By appointment of the Justices of the Massachusetts Supreme Judicial Court he chaired the Court's Special Committee on Pro Bono Legal Services in the late 1990s.

He served for eight years on Gov. William Weld's Massachusetts Judicial Nominating Council, and in 1993-94 served on Senator Edward M. Kennedy and Senator John F. Kerry's Special Commission on Federal Judicial Appointments that recommended candidates for vacancies on the federal bench, US Attorney and US Marshal.

He also served as Vice-Chair of the Board of Bar Overseers of the Massachusetts Supreme Judicial Court, and on the Board of Overseers of Newton-Wellesley Hospital.
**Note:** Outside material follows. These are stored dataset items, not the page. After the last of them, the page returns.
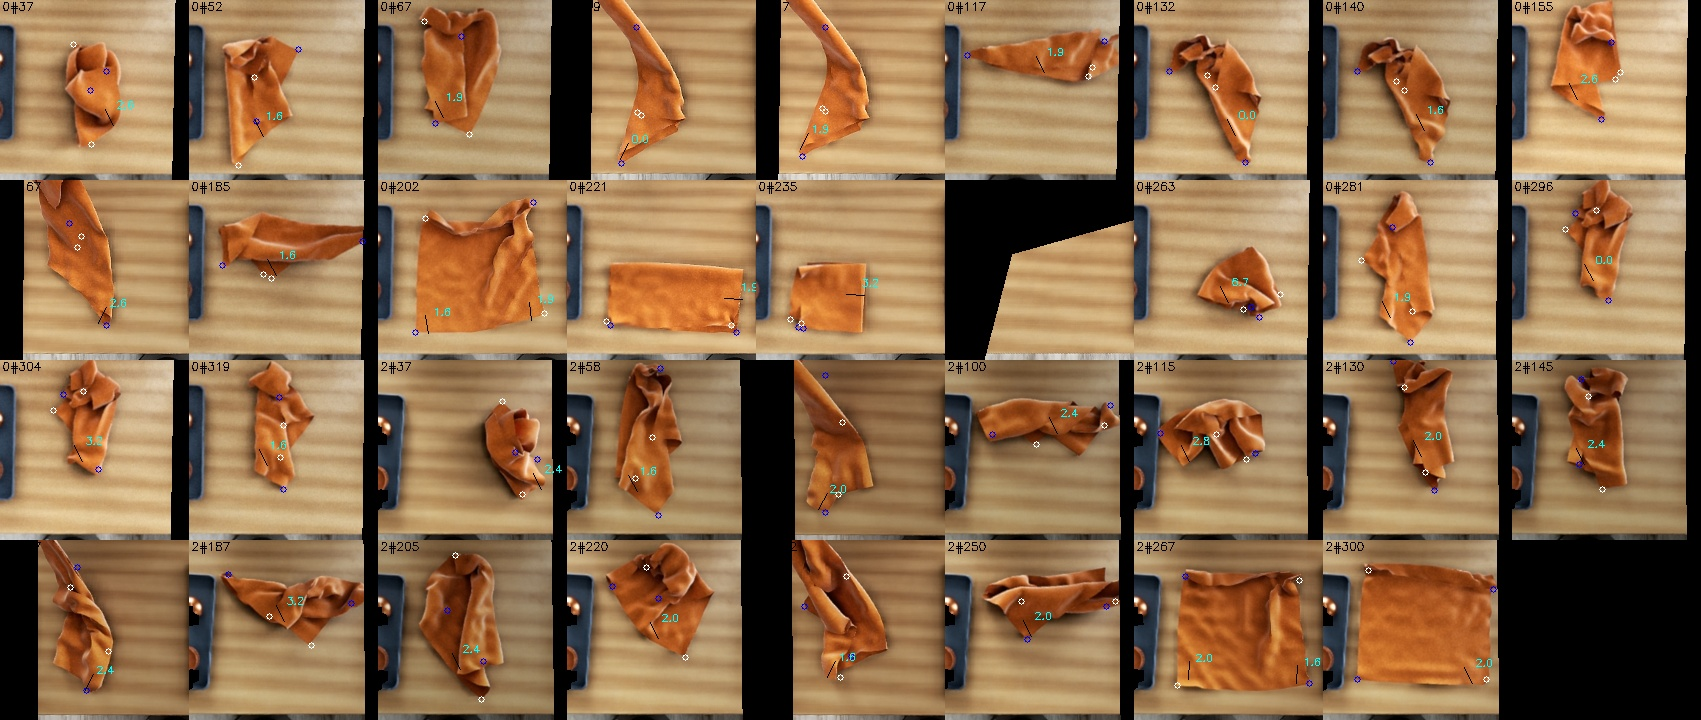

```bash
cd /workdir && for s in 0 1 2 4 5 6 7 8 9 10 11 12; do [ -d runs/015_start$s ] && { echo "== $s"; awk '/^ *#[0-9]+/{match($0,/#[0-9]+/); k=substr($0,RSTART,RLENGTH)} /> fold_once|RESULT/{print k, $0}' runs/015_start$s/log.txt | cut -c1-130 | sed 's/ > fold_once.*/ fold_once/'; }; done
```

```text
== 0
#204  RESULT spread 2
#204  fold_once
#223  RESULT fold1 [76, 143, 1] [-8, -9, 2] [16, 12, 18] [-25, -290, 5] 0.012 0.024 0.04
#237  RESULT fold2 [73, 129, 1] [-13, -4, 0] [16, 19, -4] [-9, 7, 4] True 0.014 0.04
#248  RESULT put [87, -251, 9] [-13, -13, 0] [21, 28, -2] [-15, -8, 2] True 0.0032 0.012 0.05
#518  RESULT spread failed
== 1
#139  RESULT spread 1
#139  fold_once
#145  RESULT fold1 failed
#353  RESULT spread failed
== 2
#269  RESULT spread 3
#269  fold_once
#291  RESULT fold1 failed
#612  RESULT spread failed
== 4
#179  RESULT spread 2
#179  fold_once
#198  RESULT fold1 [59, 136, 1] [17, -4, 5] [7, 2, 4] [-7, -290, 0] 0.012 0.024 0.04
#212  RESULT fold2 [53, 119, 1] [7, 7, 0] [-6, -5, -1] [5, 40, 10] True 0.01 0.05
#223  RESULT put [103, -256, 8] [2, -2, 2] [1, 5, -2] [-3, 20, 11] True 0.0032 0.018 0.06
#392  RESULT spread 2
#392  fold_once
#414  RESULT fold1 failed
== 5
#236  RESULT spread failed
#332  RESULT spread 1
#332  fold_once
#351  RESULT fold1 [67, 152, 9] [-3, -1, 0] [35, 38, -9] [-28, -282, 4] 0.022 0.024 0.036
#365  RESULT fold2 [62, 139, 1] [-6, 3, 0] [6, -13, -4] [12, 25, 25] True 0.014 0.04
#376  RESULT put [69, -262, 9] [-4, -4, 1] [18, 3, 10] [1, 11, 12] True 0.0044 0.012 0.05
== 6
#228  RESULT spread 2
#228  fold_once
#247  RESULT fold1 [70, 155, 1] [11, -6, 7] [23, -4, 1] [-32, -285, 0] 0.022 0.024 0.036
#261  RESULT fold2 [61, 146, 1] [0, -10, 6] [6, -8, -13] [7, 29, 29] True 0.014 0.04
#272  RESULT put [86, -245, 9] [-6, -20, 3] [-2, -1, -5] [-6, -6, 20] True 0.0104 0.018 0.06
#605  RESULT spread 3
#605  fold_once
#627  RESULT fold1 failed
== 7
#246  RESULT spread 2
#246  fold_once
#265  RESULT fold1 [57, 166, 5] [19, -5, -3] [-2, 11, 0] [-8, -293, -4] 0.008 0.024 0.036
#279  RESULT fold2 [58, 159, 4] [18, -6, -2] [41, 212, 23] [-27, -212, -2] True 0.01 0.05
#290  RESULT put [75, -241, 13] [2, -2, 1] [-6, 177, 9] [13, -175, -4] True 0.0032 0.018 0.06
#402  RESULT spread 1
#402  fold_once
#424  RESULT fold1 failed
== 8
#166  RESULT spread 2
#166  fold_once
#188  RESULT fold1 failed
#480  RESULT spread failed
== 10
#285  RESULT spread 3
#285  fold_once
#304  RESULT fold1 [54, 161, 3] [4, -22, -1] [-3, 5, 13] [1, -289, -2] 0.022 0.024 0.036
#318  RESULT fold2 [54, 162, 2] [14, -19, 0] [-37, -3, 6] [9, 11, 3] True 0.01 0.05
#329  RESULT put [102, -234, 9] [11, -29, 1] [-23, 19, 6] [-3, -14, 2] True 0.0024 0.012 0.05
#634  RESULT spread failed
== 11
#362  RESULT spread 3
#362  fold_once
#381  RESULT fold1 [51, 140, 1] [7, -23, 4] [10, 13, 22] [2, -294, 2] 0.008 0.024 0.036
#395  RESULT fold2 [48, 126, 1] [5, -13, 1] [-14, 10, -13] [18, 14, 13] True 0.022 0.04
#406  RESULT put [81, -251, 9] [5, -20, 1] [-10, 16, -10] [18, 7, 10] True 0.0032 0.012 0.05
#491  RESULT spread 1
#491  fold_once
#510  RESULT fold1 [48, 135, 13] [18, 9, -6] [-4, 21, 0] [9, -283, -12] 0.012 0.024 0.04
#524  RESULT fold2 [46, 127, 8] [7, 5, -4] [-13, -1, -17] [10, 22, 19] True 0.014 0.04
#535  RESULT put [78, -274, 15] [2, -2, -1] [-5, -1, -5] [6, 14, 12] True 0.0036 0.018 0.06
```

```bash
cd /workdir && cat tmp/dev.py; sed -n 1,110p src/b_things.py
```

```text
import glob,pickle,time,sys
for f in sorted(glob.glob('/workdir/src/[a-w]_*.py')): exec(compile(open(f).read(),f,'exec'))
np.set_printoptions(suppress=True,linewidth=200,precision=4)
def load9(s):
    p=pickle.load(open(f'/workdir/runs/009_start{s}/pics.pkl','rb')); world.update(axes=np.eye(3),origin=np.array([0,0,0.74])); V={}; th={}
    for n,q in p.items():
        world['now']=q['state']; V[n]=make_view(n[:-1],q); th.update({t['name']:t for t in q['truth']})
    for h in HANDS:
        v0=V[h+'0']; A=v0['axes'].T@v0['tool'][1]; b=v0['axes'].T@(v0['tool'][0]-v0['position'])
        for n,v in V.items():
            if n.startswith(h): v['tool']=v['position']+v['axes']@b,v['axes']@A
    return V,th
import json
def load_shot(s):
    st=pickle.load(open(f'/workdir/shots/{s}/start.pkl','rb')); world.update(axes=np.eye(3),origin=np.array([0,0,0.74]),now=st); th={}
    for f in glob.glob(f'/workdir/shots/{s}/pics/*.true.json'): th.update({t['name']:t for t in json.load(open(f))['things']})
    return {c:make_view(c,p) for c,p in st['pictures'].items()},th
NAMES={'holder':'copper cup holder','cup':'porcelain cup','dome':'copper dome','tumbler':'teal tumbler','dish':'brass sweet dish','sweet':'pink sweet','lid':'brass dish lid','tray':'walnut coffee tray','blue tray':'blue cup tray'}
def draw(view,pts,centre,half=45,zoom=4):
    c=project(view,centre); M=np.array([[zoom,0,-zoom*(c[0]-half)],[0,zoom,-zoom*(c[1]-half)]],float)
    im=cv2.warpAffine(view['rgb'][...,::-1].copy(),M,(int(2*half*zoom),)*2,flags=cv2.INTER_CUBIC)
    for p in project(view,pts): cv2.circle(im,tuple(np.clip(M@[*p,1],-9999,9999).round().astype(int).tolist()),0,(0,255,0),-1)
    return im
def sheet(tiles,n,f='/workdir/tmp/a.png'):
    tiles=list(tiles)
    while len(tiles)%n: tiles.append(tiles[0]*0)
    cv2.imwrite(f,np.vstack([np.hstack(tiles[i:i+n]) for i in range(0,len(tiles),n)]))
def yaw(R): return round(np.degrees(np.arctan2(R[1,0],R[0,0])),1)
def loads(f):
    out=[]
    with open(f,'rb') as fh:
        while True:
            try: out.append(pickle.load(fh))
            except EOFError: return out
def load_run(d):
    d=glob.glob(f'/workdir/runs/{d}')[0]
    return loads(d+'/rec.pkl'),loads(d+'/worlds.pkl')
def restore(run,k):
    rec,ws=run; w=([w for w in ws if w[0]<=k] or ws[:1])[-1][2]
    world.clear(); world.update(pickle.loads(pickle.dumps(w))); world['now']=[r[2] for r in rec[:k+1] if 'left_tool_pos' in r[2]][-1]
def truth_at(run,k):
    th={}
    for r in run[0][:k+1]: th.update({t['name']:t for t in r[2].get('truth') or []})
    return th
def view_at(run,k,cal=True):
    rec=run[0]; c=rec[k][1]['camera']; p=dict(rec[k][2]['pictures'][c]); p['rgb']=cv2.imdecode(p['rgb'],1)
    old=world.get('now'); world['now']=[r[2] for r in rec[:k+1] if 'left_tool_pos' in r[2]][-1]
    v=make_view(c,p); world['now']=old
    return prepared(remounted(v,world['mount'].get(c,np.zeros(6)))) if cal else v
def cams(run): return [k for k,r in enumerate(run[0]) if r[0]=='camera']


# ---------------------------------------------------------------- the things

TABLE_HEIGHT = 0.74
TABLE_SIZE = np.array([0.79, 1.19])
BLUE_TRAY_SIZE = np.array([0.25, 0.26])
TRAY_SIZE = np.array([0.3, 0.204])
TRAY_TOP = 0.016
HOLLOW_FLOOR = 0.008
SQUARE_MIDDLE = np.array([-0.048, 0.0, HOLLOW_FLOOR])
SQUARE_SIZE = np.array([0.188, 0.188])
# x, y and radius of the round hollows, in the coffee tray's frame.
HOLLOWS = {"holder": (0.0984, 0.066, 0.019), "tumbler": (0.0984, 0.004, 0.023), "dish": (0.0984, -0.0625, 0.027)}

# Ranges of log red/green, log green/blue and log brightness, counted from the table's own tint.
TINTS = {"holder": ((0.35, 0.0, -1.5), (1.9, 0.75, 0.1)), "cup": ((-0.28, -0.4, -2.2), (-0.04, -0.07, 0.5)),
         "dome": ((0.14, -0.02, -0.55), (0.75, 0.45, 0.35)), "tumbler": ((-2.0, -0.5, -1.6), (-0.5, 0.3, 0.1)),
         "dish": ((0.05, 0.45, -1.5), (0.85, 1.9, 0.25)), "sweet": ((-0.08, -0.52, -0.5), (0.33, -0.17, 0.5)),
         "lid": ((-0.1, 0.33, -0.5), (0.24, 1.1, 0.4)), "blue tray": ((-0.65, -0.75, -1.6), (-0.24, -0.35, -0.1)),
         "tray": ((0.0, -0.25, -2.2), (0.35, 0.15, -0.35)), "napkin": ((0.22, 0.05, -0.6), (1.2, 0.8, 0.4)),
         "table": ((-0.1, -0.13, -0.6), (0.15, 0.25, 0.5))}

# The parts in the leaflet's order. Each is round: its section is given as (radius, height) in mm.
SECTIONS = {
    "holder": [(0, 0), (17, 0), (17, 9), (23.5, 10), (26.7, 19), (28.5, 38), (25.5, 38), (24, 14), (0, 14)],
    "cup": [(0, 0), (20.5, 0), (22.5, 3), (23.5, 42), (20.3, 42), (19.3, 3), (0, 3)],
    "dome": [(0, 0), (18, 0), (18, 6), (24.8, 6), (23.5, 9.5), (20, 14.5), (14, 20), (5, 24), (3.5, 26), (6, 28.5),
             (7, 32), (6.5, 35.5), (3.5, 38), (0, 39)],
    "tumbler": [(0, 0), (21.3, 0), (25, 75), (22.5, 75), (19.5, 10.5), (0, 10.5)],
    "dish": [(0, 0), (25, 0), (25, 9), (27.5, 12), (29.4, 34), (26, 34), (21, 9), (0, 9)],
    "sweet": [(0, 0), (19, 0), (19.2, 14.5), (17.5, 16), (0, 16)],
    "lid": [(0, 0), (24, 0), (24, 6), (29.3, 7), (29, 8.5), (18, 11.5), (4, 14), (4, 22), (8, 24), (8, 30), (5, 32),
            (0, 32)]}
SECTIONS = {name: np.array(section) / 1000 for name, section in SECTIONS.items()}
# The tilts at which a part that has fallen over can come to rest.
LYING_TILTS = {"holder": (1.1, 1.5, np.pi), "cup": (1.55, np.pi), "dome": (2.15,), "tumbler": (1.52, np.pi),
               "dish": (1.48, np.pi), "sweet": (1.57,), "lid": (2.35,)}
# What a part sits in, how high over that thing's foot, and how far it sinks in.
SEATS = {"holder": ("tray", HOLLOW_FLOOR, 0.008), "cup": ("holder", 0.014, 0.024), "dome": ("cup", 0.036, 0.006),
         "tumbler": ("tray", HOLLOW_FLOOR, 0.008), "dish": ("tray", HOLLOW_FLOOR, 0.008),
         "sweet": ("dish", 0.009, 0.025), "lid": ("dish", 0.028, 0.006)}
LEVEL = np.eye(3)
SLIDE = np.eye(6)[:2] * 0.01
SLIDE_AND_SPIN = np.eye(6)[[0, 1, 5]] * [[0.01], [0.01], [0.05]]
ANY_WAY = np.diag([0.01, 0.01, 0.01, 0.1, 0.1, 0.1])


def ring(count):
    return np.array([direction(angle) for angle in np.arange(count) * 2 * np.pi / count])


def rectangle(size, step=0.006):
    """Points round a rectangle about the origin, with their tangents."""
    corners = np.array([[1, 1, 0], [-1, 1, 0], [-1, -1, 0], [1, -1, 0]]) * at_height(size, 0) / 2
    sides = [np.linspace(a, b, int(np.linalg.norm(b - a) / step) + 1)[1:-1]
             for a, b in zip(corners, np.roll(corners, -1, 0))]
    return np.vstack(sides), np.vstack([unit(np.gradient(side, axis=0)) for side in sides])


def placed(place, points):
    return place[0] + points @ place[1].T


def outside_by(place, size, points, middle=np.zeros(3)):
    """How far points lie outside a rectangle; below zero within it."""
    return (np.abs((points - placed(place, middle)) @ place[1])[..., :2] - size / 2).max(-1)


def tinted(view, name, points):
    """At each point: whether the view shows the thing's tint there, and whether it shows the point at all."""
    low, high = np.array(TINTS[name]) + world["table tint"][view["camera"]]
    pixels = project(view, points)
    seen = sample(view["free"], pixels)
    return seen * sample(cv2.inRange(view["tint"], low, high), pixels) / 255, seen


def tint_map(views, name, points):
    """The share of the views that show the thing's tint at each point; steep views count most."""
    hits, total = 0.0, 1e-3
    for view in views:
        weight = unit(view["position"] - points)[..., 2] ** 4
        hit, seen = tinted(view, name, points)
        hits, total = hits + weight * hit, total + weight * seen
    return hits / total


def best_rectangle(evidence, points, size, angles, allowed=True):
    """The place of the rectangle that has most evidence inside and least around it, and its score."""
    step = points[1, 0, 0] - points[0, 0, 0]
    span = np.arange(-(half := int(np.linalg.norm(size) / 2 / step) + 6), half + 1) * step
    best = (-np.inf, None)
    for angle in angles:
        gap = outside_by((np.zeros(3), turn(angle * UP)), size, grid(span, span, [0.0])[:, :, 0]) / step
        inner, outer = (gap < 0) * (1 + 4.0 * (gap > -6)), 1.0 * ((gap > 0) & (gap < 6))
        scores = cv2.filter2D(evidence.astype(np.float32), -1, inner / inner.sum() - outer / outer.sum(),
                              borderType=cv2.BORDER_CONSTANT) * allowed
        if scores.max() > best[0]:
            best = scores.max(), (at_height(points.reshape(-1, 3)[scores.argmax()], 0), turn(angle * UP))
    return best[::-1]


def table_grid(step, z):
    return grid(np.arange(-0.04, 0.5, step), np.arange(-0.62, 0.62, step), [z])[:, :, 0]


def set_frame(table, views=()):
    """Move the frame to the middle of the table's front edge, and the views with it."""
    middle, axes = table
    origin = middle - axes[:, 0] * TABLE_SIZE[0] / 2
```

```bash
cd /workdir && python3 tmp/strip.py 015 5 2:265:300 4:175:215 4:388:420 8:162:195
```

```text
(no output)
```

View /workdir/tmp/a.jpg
He is a member of the Board of Directors of the New England (Business) Council, and during 1998-2004 served as Chair of the ground breaking Creative Economy Initiative, a regional economic/cultural development effort designed to attract investment in New England’s Creative Economy.

==Criticism of President George W. Bush for signing statements==
In the spring of 2006, President Greco created a blue ribbon task force in order to address the issue that President Bush, instead of vetoing bills passed by Congress that he finds objectionable, signs the bill, but attaches statements that indicates intentions not to follow certain provisions. Greco and the ABA responded to this by saying that the president's signing statements revoke Congress's constitutional authority to check and balance the executive power. This is highly significant because all American presidents in office before President Bush have issued a combined total of 600 signing statements. Bush, however, has issued 800 signing statements over a 5 1/2 year period during his term. Previous presidents, such as George H. W. Bush and Bill Clinton, have issued signing statements as well; however, these presidents only expressed disapproval of certain provisions in a bill, but did not assert the right to ignore them. The report released by the task force declared, "The Constitution is not what the President says it is."

The task force that Greco created was bipartisan. The participants included William Sessions, Mickey Edwards, and Bruce Fein.

==Personal life and education==
Michael Greco spent his youth in Hinsdale, Illinois, and has resided in Wellesley, Massachusetts, for the past forty years.

He obtained his Juris Doctor from Boston College Law School in 1972. Here he served as editor in chief of the Boston College Law Review and as class president. He also clerked for Judge Leonard P. Moore on the United States court of appeals for the Second Circuit. He earned his Bachelor of Arts in English at Princeton University in 1965. Before he went to law school, he taught English at Phillips Exeter Academy in Exeter, New Hampshire.